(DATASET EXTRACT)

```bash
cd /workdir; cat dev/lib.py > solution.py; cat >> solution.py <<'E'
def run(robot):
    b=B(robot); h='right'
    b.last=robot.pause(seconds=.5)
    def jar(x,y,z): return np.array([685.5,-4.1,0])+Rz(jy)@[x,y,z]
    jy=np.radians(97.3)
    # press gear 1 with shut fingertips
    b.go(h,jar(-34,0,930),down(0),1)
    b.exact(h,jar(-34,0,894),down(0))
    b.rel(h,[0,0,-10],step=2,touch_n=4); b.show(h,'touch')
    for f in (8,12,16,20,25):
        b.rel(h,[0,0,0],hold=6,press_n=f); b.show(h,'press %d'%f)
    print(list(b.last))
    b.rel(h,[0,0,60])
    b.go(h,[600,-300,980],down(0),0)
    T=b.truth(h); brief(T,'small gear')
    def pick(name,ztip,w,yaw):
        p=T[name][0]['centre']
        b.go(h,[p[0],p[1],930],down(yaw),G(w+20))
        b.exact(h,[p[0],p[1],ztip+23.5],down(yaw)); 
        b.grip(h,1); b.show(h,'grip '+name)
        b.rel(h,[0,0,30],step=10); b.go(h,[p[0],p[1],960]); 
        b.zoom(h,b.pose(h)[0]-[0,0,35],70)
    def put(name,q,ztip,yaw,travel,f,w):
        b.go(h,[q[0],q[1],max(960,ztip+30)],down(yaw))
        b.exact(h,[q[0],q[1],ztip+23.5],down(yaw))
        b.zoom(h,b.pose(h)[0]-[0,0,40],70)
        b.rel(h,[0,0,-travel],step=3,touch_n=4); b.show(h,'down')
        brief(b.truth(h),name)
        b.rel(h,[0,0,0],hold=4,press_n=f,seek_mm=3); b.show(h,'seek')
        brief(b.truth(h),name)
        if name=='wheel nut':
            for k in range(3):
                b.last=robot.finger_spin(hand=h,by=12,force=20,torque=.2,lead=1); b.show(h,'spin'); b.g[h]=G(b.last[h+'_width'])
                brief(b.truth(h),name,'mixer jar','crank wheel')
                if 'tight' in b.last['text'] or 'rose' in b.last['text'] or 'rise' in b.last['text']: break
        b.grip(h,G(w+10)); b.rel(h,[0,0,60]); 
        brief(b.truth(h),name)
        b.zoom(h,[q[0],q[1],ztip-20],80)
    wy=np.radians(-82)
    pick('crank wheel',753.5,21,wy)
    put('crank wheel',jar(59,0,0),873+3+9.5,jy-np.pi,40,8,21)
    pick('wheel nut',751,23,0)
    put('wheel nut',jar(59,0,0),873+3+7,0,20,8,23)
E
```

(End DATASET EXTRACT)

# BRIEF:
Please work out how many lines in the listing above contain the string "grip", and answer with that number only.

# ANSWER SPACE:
2